道中、一川警部に鑑識の手配をしていたので現場に到着すると鑑識班が待っていた。
絢巡査長は鑑識して貰いたい内容を伝え、自分自身も鑑識作業に加わる。
絢巡査長が頼んだ内容は、下足痕から被害者が辿った経路ともう一人の人間の経路の調査及びまだ発見されていない証拠品の捜索であった。

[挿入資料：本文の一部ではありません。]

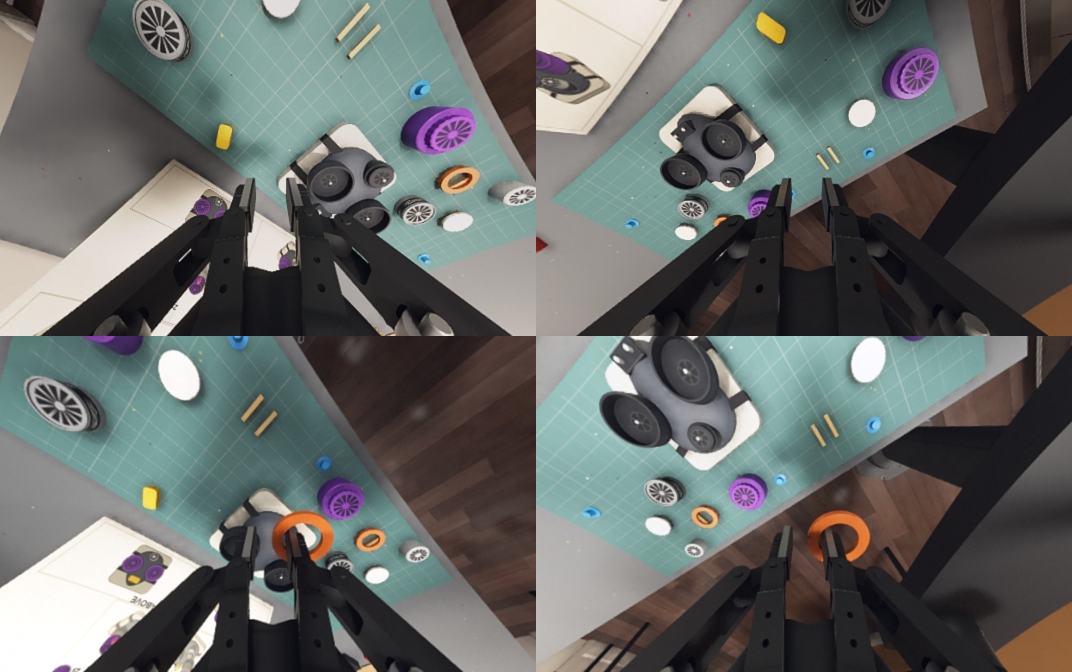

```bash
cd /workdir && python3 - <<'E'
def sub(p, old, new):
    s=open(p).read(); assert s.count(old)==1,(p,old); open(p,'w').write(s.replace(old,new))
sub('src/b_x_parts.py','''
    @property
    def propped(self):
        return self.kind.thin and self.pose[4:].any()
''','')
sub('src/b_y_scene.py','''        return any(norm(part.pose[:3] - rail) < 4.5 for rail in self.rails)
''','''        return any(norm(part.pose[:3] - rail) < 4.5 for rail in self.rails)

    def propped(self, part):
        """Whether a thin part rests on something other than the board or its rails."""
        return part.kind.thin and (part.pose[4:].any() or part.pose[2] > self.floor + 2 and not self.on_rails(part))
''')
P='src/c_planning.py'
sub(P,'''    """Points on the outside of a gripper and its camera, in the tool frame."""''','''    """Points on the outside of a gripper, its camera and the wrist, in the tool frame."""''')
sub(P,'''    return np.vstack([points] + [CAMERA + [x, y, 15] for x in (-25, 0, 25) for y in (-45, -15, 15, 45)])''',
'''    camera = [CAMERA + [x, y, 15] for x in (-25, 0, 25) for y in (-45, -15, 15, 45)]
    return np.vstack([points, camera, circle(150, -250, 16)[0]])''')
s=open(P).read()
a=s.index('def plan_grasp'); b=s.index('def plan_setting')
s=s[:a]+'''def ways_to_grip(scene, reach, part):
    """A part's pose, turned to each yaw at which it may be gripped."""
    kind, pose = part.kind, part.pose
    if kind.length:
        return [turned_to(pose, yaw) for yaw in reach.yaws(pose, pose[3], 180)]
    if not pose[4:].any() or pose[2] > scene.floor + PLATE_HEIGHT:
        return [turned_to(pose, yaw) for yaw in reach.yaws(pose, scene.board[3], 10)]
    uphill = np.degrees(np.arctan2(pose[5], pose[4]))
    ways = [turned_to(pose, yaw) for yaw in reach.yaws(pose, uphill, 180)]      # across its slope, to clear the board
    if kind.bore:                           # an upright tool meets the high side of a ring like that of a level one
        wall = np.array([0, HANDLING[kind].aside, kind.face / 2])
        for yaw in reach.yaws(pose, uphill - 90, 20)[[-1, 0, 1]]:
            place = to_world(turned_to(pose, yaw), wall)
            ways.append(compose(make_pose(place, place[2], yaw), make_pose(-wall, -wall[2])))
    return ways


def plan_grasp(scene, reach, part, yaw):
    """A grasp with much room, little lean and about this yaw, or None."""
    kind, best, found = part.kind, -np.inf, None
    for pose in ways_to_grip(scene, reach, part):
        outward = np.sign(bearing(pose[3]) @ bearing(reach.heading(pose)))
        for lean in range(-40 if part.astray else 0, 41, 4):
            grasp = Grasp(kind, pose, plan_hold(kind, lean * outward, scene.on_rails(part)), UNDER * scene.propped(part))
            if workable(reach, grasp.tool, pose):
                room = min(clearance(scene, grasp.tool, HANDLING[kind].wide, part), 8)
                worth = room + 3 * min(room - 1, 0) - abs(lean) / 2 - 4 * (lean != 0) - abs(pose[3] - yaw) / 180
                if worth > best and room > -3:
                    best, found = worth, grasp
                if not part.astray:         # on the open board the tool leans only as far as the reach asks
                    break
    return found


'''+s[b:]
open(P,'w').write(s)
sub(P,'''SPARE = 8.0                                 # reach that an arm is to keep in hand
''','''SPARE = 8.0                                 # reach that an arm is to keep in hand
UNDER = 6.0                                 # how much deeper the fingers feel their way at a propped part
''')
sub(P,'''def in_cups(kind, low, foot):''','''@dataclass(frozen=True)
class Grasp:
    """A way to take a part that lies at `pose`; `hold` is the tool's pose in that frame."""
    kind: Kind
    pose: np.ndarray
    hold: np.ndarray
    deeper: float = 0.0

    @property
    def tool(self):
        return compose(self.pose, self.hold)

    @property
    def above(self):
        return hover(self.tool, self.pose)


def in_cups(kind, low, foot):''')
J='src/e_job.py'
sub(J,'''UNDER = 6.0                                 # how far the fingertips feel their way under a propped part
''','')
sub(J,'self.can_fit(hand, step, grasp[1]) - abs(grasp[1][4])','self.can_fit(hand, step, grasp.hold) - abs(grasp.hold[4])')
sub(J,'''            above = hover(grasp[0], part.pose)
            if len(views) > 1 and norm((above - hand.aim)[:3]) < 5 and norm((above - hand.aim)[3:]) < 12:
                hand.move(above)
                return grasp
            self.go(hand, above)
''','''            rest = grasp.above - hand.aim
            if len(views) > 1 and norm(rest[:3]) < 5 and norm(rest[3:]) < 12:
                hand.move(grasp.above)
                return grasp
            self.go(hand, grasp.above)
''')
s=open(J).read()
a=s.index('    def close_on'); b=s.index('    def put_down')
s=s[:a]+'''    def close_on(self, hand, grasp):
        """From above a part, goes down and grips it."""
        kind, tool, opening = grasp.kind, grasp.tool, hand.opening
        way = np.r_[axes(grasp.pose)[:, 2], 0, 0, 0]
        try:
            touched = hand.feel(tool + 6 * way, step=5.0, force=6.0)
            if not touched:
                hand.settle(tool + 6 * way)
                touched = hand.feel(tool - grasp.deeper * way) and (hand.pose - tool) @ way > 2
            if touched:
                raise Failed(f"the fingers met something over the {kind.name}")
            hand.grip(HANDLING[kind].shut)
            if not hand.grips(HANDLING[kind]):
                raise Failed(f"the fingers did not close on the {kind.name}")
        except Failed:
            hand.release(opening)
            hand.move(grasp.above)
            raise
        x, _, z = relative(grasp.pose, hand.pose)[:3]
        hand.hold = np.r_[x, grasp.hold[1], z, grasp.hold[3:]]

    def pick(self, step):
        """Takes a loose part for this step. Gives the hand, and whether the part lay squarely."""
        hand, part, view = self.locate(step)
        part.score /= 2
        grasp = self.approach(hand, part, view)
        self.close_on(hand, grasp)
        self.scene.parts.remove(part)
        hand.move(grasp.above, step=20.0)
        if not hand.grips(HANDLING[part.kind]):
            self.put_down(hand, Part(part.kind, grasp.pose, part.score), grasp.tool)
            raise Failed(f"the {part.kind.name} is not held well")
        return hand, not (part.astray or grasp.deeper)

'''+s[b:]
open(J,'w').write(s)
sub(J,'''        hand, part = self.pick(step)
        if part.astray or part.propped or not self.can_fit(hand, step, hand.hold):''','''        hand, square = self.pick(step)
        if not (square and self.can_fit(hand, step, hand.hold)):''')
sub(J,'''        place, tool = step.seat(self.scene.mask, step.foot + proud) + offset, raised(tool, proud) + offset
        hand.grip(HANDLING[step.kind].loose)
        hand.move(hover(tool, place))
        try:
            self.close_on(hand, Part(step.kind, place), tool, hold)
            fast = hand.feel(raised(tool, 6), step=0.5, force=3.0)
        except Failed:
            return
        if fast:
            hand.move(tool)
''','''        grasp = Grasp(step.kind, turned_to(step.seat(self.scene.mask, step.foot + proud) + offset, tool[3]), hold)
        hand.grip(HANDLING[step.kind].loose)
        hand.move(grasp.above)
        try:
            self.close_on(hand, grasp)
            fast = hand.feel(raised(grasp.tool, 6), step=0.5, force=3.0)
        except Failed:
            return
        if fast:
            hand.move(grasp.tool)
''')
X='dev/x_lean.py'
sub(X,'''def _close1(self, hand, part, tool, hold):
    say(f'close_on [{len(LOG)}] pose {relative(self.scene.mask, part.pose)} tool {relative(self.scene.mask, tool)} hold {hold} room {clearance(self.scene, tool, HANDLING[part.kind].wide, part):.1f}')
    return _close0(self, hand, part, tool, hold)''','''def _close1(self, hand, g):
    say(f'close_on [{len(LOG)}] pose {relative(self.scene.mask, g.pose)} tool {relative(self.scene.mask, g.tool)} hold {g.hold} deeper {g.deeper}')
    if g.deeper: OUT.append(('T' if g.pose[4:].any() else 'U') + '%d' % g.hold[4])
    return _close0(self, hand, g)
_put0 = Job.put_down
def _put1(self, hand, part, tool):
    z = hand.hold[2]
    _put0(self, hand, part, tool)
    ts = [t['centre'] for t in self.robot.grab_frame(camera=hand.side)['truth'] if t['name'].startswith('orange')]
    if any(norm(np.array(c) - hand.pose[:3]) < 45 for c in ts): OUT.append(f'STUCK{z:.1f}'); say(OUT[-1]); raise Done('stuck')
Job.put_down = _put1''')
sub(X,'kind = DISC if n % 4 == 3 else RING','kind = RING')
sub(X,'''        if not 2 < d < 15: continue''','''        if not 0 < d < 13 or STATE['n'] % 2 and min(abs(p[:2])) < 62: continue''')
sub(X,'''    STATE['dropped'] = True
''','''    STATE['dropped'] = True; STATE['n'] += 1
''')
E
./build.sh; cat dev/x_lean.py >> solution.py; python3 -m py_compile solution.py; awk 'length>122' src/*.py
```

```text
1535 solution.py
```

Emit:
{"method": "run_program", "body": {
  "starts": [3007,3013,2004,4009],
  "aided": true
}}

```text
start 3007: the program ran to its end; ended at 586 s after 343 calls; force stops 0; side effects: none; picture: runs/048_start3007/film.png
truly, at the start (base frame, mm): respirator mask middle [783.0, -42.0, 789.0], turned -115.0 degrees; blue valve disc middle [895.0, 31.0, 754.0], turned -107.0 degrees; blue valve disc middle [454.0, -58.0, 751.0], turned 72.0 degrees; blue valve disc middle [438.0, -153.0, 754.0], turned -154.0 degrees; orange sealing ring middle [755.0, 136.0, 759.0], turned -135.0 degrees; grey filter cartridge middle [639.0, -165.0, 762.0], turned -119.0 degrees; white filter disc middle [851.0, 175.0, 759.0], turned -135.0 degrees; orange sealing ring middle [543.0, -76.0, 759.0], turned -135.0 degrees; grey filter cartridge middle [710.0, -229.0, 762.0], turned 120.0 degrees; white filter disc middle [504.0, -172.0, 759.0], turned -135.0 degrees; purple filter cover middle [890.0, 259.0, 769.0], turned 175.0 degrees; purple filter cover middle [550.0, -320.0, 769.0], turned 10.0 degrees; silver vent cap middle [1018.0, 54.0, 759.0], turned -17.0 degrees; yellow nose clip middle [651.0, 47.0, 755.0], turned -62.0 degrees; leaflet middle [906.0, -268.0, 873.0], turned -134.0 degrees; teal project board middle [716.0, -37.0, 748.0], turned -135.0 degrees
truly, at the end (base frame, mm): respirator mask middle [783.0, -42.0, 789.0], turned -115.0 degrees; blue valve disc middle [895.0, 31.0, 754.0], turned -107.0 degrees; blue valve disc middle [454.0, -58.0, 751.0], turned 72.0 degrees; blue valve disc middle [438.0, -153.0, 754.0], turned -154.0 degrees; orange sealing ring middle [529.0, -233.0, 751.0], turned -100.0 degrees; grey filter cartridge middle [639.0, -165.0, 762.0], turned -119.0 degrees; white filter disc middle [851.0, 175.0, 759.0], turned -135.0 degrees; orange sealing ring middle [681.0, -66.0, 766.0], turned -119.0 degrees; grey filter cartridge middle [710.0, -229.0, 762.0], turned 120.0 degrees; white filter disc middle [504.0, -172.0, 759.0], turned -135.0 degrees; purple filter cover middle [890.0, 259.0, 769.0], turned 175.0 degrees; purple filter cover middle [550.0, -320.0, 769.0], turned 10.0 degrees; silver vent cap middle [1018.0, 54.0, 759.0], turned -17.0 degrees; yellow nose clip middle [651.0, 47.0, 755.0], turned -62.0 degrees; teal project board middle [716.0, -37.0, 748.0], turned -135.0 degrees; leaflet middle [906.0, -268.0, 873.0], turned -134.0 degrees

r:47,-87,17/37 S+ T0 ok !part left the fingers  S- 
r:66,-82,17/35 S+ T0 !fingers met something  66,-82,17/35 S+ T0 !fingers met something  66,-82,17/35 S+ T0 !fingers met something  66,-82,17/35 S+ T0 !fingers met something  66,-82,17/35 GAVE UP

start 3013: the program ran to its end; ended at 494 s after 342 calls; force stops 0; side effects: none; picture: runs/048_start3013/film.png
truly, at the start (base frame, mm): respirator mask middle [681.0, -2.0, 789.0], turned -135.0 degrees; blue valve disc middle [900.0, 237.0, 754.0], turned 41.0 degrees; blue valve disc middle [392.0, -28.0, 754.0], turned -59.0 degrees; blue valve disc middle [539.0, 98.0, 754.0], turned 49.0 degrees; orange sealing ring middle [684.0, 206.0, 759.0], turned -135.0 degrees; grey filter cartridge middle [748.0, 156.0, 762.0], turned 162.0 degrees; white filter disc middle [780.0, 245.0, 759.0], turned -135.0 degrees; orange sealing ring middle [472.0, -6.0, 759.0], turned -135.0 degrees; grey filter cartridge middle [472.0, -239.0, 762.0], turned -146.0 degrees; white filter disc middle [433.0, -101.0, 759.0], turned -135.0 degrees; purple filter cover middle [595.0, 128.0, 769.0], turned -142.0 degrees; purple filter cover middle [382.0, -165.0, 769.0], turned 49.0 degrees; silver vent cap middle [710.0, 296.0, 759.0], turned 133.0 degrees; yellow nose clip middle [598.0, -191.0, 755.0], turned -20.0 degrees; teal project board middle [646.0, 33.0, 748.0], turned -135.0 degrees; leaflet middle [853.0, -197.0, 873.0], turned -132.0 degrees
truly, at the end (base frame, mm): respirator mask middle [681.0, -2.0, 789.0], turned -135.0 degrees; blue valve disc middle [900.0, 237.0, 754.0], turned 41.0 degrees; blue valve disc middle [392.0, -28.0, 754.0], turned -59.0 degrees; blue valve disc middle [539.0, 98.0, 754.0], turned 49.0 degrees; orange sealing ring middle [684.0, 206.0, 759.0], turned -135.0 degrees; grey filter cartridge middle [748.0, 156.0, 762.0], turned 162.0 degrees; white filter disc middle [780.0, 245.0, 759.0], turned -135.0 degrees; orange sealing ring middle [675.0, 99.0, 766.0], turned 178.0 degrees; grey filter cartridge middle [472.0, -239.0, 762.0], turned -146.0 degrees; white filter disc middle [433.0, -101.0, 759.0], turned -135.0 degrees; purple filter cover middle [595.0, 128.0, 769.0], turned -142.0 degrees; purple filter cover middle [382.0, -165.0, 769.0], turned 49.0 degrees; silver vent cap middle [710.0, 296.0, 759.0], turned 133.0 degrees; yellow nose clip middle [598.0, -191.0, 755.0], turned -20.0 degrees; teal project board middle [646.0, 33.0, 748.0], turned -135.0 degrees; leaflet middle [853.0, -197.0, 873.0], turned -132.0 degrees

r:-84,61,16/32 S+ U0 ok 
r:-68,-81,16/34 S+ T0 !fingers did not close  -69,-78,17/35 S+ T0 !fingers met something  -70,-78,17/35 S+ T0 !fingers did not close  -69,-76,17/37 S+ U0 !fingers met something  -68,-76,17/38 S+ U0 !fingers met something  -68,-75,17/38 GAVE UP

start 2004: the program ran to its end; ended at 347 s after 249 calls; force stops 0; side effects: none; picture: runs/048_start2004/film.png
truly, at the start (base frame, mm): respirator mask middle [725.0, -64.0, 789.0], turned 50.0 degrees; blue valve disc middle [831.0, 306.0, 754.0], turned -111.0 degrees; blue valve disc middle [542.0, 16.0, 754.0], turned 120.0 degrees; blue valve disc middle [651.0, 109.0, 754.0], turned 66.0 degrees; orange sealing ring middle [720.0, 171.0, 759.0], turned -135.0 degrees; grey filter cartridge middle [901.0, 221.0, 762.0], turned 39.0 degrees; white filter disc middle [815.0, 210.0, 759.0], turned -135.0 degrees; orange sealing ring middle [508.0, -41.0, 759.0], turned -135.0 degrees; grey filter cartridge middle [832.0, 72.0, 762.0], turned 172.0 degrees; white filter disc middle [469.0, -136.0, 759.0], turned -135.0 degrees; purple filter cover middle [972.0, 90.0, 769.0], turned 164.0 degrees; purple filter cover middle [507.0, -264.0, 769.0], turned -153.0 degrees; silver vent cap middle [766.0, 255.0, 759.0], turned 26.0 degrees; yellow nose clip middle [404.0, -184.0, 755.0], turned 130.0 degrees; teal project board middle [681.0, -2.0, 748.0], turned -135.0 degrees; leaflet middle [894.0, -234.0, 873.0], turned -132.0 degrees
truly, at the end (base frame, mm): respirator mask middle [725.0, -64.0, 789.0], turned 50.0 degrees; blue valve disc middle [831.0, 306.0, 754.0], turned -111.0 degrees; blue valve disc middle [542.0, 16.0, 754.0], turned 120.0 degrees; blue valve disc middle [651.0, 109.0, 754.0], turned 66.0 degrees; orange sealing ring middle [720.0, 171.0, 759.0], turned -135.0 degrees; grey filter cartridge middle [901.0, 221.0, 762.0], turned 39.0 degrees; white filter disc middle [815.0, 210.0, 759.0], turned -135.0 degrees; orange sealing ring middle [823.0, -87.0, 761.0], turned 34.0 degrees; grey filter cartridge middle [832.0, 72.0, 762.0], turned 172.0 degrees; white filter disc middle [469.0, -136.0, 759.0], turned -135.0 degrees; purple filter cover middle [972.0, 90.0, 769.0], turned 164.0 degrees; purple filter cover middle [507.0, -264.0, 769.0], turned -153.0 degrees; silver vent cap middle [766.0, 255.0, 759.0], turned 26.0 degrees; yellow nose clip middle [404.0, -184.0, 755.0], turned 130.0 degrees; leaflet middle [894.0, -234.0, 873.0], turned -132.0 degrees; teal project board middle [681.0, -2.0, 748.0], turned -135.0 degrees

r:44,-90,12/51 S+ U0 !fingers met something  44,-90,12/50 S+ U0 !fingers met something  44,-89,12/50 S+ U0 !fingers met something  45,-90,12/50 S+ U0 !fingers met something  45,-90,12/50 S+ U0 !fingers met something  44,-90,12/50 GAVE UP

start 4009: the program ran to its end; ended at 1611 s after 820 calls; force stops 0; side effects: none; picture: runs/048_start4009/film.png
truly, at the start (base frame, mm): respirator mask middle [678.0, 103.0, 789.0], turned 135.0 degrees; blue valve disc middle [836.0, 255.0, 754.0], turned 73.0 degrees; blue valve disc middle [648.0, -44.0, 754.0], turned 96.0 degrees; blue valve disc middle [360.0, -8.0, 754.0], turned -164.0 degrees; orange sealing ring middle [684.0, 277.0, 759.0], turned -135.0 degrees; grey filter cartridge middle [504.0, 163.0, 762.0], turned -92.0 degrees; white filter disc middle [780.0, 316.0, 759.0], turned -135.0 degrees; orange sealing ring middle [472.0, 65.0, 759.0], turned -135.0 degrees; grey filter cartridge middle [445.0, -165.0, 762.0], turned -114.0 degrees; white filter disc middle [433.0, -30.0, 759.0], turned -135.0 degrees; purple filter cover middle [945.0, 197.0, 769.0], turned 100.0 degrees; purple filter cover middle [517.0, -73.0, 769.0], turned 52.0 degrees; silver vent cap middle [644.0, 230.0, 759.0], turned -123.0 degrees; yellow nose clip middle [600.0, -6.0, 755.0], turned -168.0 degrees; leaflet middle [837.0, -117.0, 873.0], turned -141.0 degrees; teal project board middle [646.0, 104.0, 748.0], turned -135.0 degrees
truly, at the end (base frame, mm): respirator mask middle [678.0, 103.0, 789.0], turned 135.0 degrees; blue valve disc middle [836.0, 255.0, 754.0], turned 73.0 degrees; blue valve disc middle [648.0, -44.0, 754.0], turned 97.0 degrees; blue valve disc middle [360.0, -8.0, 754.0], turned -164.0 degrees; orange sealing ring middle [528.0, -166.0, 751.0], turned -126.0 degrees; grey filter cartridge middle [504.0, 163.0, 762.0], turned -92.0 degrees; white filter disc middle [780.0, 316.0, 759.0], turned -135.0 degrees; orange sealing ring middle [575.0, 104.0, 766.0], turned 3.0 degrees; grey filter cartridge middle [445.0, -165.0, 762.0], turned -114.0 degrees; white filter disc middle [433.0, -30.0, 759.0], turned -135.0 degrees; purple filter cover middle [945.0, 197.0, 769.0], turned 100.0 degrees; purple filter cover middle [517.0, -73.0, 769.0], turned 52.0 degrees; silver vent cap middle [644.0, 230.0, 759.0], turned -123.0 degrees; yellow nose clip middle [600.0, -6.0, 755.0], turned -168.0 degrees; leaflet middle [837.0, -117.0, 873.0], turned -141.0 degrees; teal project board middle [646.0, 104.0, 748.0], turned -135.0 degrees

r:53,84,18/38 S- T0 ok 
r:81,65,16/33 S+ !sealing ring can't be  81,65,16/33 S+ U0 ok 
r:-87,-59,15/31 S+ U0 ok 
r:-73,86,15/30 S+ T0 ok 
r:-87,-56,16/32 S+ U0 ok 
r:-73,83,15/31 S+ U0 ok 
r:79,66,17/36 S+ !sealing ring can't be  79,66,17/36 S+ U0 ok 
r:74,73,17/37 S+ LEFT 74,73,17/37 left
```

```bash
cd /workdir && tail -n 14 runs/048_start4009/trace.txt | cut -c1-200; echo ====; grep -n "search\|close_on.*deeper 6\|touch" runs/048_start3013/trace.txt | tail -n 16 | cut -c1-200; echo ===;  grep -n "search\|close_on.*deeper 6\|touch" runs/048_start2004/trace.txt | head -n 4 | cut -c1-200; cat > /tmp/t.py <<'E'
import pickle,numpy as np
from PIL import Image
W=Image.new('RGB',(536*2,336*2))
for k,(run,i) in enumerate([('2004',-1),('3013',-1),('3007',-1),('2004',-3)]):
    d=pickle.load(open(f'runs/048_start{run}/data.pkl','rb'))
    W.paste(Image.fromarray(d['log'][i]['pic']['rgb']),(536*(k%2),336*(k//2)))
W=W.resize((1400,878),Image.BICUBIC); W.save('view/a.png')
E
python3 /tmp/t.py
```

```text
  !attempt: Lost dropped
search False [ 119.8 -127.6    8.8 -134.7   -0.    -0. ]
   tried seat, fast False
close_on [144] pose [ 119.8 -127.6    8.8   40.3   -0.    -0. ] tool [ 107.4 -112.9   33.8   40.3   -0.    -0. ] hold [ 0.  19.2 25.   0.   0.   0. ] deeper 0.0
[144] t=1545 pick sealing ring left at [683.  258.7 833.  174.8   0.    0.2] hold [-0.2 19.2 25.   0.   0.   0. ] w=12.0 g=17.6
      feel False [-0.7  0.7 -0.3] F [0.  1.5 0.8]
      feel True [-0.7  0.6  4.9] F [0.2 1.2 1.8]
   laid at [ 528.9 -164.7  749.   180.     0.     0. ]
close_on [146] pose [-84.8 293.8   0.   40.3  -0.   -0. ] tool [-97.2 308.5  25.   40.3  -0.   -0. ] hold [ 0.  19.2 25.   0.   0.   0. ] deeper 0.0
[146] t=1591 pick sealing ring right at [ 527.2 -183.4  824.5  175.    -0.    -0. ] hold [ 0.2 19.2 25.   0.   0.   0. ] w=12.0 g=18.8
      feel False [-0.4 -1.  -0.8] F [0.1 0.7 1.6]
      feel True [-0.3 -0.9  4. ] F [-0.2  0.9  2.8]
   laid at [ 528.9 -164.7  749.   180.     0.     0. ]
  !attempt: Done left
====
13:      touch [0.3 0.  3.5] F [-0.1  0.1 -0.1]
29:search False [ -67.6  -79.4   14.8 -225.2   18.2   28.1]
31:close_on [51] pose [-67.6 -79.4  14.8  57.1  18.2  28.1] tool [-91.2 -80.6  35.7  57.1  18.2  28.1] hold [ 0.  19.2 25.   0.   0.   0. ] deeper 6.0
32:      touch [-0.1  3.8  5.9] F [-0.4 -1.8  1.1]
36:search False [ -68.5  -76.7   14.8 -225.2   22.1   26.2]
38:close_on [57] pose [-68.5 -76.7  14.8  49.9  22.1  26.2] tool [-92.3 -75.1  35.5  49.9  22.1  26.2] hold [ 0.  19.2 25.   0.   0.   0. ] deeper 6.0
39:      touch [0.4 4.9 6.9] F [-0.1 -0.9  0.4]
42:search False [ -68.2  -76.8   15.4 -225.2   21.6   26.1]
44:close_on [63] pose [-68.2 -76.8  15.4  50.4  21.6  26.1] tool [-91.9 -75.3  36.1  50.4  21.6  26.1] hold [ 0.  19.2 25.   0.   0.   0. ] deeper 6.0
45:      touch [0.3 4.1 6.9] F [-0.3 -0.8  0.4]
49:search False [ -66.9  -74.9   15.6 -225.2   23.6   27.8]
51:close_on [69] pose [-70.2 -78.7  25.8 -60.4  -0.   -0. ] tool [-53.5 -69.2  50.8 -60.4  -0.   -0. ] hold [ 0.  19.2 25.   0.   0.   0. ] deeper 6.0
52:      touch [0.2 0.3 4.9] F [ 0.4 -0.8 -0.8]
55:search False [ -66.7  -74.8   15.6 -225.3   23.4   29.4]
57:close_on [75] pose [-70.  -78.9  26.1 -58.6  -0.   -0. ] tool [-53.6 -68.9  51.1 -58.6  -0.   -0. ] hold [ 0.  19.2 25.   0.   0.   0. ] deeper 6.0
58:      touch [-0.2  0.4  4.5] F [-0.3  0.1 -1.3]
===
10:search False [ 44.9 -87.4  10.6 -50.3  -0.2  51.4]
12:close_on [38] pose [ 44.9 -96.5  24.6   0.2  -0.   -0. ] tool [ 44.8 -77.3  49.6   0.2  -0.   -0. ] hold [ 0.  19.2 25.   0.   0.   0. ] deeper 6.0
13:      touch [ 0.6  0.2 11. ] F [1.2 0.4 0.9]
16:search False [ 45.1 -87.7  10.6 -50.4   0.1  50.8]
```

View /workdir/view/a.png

地面を這いつくばりながら一生懸命に証拠品を探す絢巡査長。
「絢ちゃん、こんな物が落ち取ったばい」
顔を上げると一川警部が、ハンカチの中にある万年筆の蓋を見せてきた。
「これ、どこで? というか、来たんですか?」
てっきり、今回は捜査に加わらずサポート役に徹するものだと思っていたからだ。
「来るよぉ~ 部下が一生懸命、頑張っとるわけやろ。只、椅子に座っているなんてあたしには出来んけん」
「一川さん・・・・・・」
少し嬉しくなる絢巡査長であったが、気を取り直して万年筆の蓋がどこに落ちていたのか聞き出す。
「それで、この証拠品はどこで見つけたんですか?」
「これはね、下の排水口の前に落ち取ったと」
「つまりは、上からの流されてきた可能性があるということですか?」
「それは、調べてみんとね。鑑識さぁ~ん」
一川警部は証拠品を集めている捜査員を呼んで、証拠品を手渡す。
「さ、手を止めとる暇はなかとよ」
「はいっ!!!」
一川警部と絢巡査長は、証拠品の捜索を再開する。
「そのおかげで、見つけたのがこいつらだってことですか」
長四郎は回収された証拠品のリストに目を通しながら、発言する。
「そう。一応、そんで、下足痕の方はまだ検証中やけん。夫人の資料のウラ取ってみて、源を任意で引っ張ってみるわ」
一川警部は、これからのアクションを3人に示す。
「じゃあ、源が自供すれば事件も解決ね」
「それはどうかな?」
燐の事件解決発言に長四郎は、不敵な笑みをうかべるのであった。